13.2 The objectives of the Marco Polo programme are
to:
- reduce road congestion;
- improve the environmental performance of the
freight transport system within the Community; and
- enhance intermodality.
It does this by facilitating the shift of transport
of international freight from road to rail or waterway. It provides
financial assistance for:
- Modal Shift Actions
support for non-road freight services;
- Catalyst Actions support for actions
to overcome structural (that is, non-regulatory) barriers to the
efficient functioning of non-road freight services;
- Common Learning Actions promoting Cooperation
in the freight logistics market;
- schemes linked with use of so-called "Motorways
of the Sea" that is, intra-Community sea routes promoted
as alternatives to land routes; and
- Traffic Avoidance Actions innovative
projects that reduce the need for transport through design of
the supply chain.
13.3 An external evaluation of the 2003-06 Marco
Polo programme made a number of suggestions for the continuing
programme, including:
- allow projects with a longer
duration;
- lower the threshold for inland waterways modal
shift projects;
- publicise the scheme more effectively;
- take more account of congestion reduction in
project evaluation;
- make understanding the application evaluation
process easier ; and
- a commission analysis of the existing programme
to identify strengths and weaknesses and to suggest enhancements
to make the programme more effective.[68]
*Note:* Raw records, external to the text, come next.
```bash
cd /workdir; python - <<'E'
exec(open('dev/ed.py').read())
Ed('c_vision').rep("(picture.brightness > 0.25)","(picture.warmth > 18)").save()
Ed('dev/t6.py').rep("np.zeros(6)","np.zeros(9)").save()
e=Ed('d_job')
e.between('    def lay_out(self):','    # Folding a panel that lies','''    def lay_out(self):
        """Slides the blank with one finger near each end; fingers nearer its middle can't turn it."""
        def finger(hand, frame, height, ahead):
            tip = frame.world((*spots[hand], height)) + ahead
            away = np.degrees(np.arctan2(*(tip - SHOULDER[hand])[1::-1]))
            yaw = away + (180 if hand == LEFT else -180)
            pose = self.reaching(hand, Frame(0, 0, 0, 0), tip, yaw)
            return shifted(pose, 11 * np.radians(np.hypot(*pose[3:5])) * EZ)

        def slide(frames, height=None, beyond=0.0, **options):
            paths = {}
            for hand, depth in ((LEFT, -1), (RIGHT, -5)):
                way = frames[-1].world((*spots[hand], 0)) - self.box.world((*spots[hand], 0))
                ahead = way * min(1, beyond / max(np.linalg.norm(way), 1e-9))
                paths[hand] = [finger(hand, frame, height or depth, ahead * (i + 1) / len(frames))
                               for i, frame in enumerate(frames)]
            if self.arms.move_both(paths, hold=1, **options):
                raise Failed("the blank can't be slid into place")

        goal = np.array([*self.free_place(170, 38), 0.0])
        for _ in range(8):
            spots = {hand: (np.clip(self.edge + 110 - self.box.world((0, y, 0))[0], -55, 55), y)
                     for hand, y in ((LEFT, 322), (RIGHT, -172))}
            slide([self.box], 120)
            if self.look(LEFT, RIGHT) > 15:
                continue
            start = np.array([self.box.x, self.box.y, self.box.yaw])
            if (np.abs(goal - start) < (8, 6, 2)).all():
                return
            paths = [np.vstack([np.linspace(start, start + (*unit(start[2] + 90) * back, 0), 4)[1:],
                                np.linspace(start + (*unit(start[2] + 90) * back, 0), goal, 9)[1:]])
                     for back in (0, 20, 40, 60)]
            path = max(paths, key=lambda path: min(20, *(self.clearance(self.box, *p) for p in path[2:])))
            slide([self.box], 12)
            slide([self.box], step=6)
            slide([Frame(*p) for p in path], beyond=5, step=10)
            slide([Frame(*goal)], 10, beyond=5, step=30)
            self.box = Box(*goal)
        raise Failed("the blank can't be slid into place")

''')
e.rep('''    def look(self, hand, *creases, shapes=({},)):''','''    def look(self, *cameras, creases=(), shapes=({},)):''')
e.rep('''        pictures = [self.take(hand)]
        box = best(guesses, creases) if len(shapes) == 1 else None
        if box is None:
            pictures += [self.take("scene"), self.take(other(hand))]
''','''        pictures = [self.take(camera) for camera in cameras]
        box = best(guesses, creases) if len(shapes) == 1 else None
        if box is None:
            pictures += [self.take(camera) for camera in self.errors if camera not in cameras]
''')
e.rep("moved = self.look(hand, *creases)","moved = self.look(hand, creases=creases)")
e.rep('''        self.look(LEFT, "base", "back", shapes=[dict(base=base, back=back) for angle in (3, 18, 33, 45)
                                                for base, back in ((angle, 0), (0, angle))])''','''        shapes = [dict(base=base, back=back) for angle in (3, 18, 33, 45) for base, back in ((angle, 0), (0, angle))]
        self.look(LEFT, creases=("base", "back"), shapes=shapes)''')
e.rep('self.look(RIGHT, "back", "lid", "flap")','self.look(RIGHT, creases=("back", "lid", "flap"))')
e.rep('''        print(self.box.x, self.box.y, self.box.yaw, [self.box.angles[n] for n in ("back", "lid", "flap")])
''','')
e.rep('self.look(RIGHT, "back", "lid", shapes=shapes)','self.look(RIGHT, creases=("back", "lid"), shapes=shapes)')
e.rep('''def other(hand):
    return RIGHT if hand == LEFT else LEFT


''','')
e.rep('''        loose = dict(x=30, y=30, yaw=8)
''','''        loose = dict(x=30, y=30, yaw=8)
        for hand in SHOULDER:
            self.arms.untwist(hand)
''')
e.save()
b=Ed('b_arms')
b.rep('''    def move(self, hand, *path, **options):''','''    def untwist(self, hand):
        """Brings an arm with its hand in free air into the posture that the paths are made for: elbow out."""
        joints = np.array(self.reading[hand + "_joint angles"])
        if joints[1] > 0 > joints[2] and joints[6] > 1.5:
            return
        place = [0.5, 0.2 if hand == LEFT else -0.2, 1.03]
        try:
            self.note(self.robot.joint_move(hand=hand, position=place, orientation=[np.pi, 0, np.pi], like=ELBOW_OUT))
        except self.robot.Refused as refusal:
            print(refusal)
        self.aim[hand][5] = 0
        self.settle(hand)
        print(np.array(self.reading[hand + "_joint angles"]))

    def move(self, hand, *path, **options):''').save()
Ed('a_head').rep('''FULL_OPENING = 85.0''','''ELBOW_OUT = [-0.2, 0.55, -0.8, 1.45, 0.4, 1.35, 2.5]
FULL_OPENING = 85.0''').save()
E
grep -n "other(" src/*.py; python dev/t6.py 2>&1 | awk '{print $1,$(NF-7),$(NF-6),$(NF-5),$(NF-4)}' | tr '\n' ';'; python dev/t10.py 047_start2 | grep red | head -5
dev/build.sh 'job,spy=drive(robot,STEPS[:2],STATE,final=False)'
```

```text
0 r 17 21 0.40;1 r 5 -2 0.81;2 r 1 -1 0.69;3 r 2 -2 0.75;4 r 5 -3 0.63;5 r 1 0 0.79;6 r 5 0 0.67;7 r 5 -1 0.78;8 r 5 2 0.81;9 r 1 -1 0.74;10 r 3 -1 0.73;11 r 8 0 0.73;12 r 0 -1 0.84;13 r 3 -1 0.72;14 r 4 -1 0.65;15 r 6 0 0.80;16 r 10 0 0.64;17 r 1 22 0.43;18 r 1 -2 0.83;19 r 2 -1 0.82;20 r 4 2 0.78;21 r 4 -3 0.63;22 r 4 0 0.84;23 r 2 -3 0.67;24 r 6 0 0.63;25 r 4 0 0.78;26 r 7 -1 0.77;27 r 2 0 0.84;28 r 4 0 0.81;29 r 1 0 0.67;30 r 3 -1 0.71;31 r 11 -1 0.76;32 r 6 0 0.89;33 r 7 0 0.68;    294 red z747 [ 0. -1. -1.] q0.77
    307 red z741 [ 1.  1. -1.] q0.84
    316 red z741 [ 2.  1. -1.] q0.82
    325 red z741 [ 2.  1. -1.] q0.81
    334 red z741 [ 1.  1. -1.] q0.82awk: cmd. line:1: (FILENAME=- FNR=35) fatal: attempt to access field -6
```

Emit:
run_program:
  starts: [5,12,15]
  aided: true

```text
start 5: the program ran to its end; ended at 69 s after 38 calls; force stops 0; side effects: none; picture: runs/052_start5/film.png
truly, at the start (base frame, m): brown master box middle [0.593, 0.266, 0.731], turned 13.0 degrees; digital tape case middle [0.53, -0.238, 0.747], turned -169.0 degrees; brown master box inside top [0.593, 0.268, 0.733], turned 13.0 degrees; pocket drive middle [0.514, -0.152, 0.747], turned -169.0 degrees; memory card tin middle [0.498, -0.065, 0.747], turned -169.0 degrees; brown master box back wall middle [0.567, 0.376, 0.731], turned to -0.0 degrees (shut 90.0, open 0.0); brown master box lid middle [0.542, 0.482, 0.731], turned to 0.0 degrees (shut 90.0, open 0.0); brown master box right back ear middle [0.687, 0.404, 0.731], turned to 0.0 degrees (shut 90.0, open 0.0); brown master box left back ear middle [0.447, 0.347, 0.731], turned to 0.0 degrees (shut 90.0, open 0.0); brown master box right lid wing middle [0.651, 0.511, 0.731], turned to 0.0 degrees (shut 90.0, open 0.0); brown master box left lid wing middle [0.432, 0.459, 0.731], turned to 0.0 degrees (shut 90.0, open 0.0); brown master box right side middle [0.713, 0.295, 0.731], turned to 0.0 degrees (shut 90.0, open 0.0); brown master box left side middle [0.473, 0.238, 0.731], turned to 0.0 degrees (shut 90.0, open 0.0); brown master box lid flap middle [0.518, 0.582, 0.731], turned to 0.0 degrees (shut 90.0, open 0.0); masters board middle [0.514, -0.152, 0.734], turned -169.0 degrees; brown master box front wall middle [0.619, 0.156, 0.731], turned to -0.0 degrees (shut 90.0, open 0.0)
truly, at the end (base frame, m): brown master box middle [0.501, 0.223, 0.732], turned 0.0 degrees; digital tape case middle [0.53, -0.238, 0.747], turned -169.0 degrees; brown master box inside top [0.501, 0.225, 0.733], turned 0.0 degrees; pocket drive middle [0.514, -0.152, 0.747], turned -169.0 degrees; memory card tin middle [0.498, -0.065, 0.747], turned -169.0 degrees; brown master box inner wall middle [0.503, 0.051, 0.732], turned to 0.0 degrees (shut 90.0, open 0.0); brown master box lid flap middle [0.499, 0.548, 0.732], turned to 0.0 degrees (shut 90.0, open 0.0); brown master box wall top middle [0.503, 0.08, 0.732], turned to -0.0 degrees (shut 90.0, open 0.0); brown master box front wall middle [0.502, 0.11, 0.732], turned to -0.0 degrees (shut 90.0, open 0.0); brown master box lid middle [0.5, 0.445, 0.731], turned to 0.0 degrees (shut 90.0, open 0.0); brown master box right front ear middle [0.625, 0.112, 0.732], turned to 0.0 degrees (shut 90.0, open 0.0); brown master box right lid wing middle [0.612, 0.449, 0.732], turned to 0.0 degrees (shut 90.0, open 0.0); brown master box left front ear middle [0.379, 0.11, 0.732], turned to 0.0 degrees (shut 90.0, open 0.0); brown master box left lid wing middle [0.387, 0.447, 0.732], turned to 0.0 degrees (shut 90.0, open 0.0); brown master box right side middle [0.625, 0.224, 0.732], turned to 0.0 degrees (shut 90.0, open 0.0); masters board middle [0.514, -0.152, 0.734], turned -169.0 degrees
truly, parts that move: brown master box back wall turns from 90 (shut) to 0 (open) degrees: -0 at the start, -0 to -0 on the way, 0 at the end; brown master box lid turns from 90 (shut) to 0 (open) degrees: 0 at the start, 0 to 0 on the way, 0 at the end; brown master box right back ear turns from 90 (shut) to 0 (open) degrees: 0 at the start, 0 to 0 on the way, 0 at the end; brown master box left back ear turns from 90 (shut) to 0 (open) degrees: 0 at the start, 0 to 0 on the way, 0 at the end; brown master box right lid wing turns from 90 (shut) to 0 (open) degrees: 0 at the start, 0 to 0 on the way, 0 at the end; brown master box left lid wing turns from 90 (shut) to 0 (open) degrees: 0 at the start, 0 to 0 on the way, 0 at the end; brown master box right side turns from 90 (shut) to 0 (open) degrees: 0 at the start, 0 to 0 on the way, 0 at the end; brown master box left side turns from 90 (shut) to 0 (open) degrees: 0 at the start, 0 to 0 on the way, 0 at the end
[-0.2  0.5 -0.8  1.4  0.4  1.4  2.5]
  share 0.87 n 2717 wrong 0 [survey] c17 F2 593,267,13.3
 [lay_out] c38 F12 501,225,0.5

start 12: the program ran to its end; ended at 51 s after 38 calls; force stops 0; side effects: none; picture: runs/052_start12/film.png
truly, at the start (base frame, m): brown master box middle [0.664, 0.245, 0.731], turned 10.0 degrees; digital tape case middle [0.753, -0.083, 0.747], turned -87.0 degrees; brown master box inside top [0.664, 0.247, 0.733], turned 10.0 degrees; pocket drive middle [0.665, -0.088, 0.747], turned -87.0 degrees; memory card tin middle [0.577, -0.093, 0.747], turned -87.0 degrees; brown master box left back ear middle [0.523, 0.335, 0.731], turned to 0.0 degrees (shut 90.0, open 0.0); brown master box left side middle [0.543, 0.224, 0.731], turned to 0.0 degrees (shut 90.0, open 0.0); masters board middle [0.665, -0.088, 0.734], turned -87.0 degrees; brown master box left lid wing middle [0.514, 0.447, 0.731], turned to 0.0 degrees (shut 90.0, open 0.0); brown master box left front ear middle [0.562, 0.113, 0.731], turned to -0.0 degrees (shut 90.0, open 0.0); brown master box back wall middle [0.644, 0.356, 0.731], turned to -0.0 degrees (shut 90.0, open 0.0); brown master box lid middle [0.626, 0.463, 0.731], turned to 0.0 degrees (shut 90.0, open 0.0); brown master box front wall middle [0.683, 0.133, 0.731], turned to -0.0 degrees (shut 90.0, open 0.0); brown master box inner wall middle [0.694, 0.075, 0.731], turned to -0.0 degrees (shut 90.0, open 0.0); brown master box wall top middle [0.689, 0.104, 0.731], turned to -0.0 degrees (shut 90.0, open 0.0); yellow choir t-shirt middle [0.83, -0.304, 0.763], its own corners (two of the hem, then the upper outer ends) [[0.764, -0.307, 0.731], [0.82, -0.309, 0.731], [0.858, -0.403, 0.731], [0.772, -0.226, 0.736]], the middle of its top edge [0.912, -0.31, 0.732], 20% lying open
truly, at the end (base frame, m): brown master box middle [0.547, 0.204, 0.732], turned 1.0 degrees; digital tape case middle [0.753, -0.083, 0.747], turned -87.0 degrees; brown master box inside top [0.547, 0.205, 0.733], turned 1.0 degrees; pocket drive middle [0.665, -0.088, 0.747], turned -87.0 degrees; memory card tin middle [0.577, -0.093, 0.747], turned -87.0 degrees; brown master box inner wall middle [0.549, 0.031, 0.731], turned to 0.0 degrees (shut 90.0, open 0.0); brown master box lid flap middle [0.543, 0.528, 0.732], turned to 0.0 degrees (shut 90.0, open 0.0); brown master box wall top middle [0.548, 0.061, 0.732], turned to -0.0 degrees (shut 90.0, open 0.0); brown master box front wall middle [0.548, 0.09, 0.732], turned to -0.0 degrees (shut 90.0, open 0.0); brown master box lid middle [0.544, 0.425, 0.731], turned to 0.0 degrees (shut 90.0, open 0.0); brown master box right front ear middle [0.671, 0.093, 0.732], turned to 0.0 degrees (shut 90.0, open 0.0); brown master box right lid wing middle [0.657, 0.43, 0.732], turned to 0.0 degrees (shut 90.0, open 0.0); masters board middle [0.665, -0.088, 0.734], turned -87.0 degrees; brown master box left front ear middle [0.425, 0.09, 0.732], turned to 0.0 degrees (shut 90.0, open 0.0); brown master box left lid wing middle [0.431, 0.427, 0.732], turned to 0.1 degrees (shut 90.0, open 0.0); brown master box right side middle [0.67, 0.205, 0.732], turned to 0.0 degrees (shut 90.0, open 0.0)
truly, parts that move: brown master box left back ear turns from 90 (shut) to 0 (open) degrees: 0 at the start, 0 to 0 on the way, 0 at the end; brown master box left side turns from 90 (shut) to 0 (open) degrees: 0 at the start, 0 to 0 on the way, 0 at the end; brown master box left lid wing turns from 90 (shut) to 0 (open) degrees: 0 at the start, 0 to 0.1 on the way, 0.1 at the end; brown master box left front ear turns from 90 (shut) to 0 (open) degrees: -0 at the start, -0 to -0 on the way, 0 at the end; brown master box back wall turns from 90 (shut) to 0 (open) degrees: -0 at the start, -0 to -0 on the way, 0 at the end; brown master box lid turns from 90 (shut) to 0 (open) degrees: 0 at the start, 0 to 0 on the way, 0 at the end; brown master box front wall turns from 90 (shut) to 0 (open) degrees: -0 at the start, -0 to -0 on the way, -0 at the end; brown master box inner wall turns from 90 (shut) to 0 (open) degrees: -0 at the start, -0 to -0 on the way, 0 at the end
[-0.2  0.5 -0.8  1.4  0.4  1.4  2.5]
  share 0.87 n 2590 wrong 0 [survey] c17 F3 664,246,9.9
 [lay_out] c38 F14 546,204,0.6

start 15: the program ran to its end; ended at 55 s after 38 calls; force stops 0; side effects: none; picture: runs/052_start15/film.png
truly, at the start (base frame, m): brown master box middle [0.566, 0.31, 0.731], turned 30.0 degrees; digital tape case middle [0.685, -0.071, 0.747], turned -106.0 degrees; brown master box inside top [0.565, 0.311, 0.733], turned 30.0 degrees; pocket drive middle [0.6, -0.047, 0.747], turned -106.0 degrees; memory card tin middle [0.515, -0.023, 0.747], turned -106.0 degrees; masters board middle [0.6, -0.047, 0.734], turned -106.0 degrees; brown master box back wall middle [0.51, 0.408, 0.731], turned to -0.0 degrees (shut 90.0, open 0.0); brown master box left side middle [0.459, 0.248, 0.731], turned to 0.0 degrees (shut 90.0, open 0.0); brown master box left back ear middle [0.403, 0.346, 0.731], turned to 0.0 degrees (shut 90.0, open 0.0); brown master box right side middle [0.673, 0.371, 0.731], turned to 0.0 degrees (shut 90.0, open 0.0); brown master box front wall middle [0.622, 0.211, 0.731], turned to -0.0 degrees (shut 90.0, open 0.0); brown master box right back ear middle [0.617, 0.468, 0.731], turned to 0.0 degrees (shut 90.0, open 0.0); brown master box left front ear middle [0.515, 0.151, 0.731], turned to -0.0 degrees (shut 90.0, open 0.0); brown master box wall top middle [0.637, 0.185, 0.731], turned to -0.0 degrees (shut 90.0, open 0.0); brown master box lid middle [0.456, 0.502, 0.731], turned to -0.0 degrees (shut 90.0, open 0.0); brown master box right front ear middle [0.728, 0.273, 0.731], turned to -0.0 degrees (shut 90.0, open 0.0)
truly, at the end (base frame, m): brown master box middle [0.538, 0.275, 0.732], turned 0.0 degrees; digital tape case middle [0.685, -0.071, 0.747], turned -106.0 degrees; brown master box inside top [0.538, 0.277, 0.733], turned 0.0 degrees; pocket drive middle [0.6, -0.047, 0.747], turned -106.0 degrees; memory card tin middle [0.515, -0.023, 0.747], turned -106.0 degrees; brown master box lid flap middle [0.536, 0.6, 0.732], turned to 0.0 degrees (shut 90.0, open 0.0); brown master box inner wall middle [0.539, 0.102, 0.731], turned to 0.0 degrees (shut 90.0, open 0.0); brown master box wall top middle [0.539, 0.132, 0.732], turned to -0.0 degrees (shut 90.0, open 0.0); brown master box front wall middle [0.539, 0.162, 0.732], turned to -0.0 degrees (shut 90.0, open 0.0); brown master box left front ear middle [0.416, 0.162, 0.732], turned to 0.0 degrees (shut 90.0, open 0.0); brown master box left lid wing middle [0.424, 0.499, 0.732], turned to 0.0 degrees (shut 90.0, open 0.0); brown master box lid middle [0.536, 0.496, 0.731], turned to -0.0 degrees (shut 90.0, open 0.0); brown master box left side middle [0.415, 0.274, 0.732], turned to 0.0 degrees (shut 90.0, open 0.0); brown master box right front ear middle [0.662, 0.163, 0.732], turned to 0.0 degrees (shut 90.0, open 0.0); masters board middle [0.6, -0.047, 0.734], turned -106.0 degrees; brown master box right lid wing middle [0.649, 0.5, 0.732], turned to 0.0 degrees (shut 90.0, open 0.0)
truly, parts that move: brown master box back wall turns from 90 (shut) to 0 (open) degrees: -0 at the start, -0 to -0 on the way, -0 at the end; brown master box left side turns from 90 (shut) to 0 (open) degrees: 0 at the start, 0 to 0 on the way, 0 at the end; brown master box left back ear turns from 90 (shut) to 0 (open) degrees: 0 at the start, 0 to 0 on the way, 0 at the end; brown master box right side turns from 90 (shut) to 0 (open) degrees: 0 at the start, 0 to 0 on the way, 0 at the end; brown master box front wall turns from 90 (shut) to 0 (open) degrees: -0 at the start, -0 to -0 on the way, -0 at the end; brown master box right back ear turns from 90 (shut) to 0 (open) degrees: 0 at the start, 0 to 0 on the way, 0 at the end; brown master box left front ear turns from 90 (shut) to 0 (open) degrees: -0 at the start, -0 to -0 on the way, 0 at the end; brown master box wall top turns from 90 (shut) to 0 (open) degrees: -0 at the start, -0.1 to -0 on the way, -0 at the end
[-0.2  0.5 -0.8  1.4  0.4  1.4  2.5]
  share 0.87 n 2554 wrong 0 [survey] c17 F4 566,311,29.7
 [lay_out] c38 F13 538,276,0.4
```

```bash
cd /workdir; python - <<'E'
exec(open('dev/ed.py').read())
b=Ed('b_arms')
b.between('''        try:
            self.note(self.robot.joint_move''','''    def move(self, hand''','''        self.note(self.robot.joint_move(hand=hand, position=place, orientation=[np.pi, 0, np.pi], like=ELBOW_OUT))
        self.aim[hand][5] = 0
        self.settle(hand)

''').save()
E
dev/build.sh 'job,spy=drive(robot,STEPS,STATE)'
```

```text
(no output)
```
The acceptability of these suggestions was tested
by the Executive Agency for Competitiveness and Innovation, which
manages the Marco Polo II programme, with a short stakeholder
consultation. 1,500 organisations across the Community were sent
detailed questionnaires and replies were received from 97, from
20 Member States (including six from the UK), Norway and Serbia.
Those who responded were broadly in favour of the suggested actions.
13.4 Motorways of the sea projects can be eligible
for funding from a number of Community and national sources. Depending
on the type of project, bidders may seek funding from the Marco
Polo II or the Trans-European Transport Network programmes, as
well as from the European Regional Development Fund and the Cohesion
Fund. Motorways of the sea projects may also be topped up using
state aid subject to the Commission's "Community
guidelines on State aid to maritime transport",[69]
issued in 2004, which apply to state aid to encourage short sea
shipping and which limit aid for operational costs to 30% for
up to 36 months and for investment costs to 10% for the same period.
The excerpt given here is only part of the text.